[lbo-talk] Congress could force withdrawal from Iraq

Shane Mage shmage at pipeline.com
Wed Jan 17 10:55:02 PST 2007


Justin wrote:
>
>...I wish that I also thought it was constitutional for
>Congress to end undeclared wars.

Of course Congress has the constitutional authority to end any war, declared or not, by a two-thirds vote of both houses. Of course the present congress is as far short of a two-thirds majority as the Dumbocrats are short of two-thirds of a backbone.


>I'm not an originalist, but the framers...

"Framers?" Nonsense. The constitution was not "framed"--it was "Ordained and Established" by "We the People." Talk of "framers" is and can be nothing but an excuse for robed reactionary lawyers to disregard the "supreme law of the land" on the basis of what they claim some slaveowner thought in 1788.

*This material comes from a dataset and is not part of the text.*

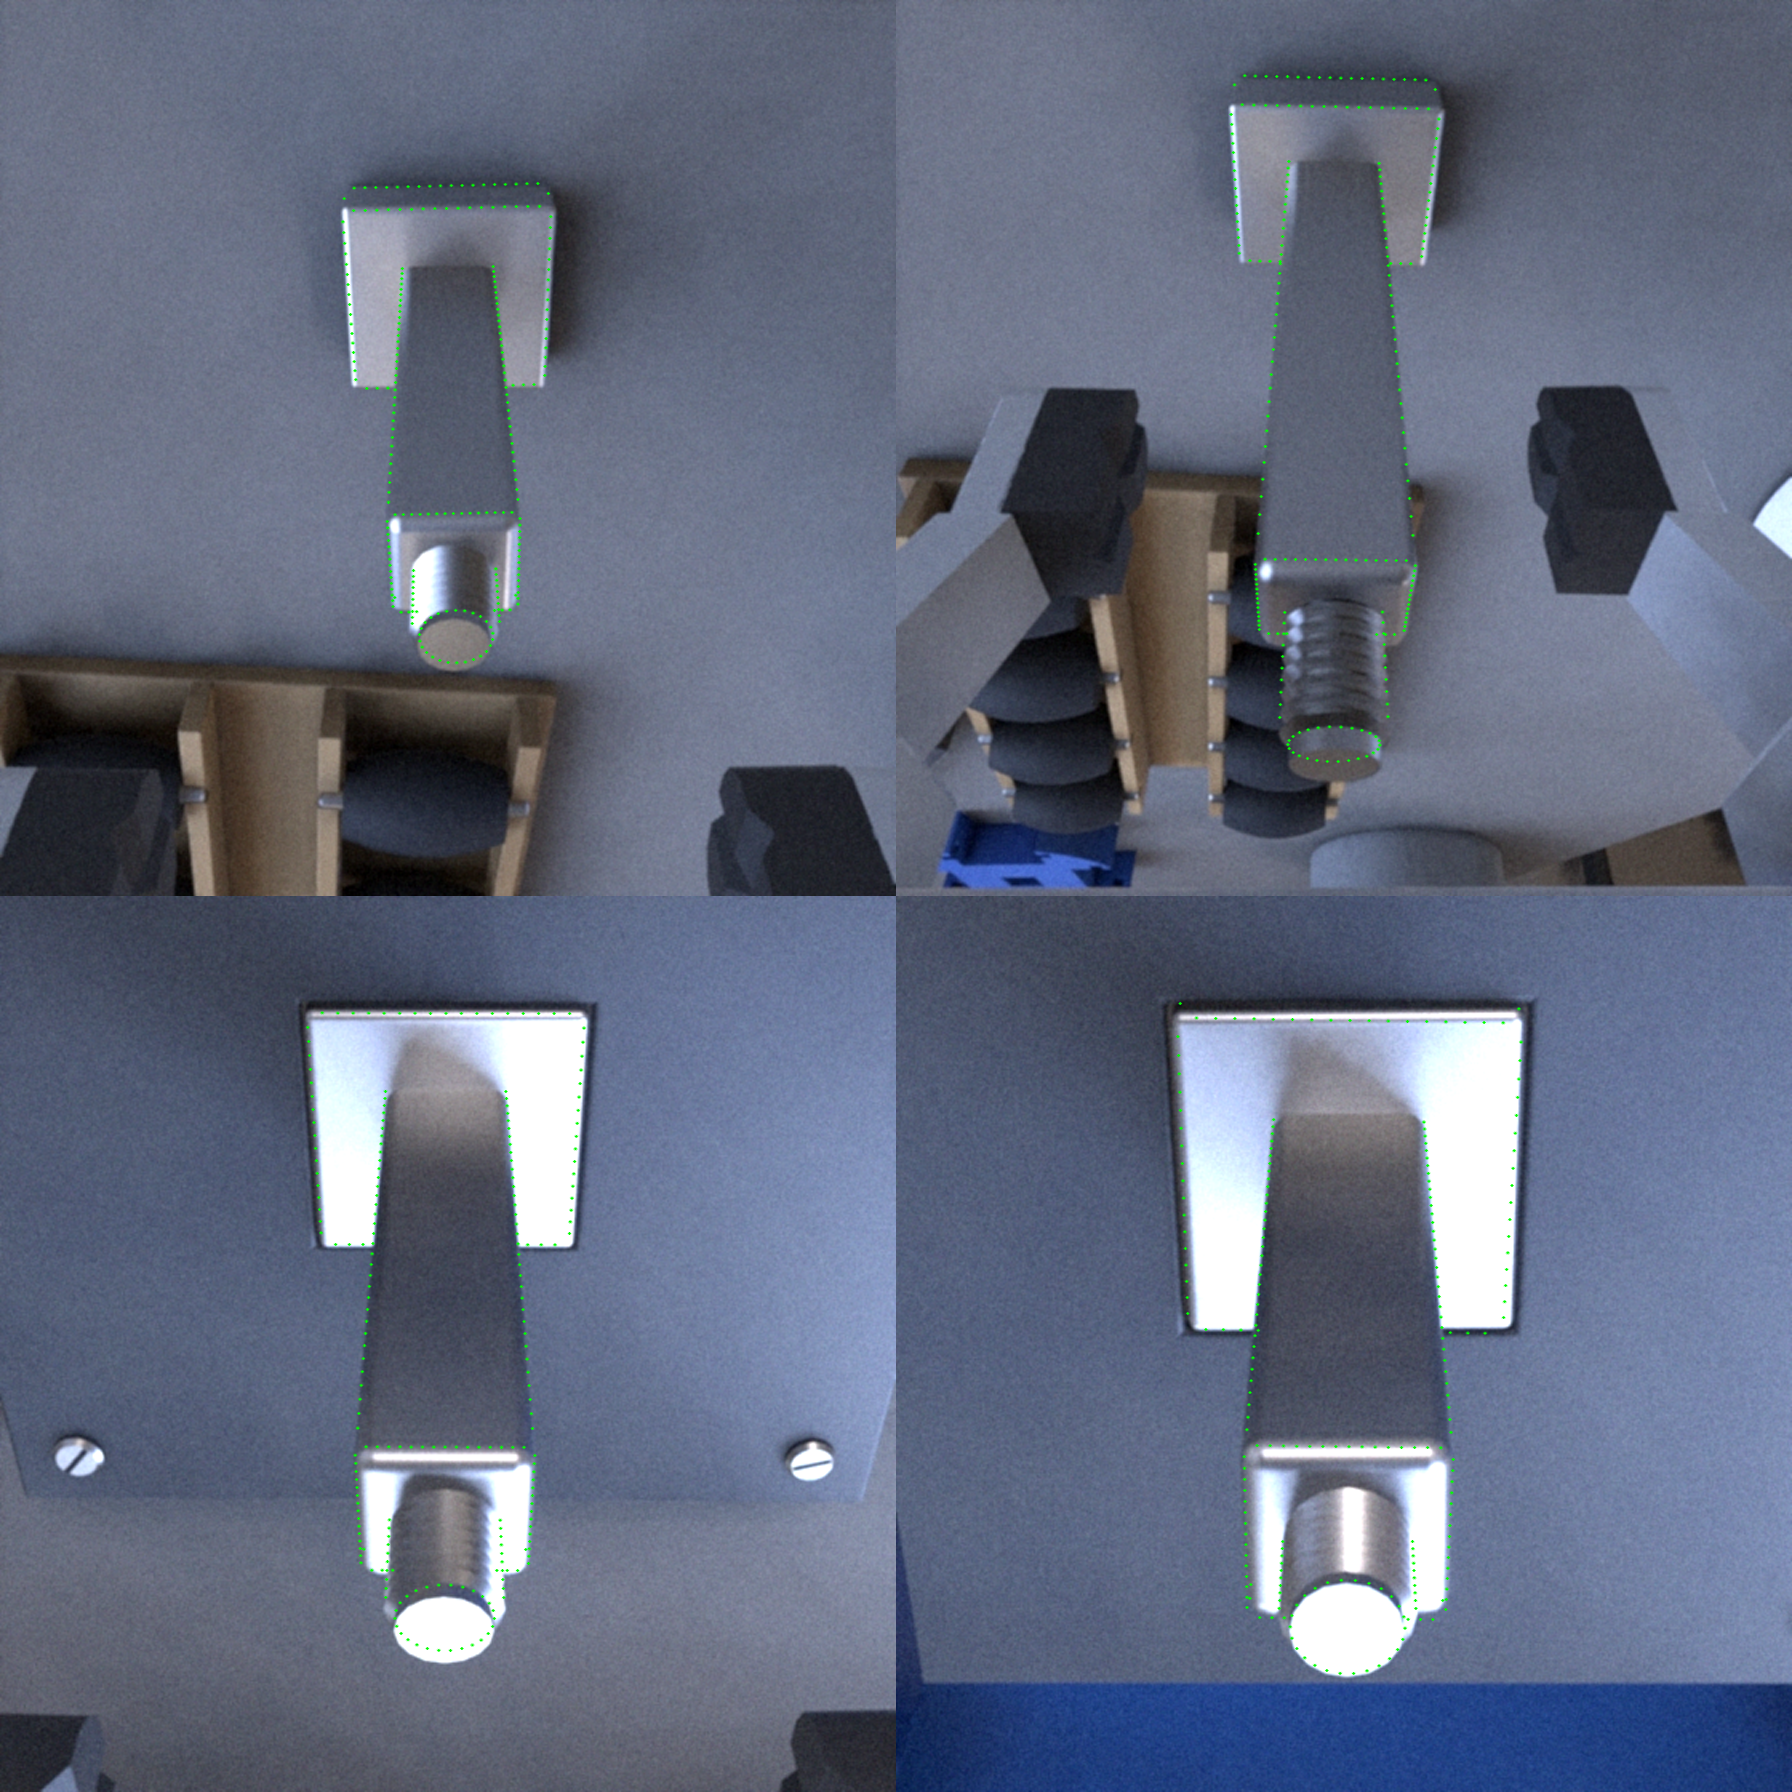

>...certainly didn't contemplate the circumvention of Congress'[s] power to
>declare war by the simple expedient of not declaring
>war. However there's another doctrine that says, in
>essence, long-unchallenged common practices _become_
>constitutional, so my guess is that after almost 60
>years, it's constitutional for the president to
>conduct undeclared wars...

Another "doctrine" claiming that judges can overrule the supreme law of the land by refusing to enforce it for a long enough time (they can do it so easily under *stare decisis* for a blatantly wrong ruling, or even more easily by simply refusing "standing" to any challenger). According to this, racial discrimination would forever be legally enforceable and there would be no right to birth control, abortion, sexual privacy, and much else. Moreover, in the past "almost 60 years" unconstitutional presidential wars have been repeatedly and most vociferously challenged, though for some reason the courts have always found ways to deny "standing" to the challengers. Nevertheless, conducting an unconstitutional war (though only in Cambodia) was foremost among the charges in the impeachment proceeding against Nixon. Alas, the Dumbocrats on the Judiciary Committee declined to press that charge, recalling the immortal words of Gibbon on the destitution of Pope John XXIII (Cossa, not Roncalli):

"All the serious charges having been dropped, the Holy Father was

convicted of sodomy, simony, incest, and murder."

Shane Mage

"This cosmos did none of gods or men make, but it always was and is and shall be: an everlasting fire, kindling in measures and going out in measures."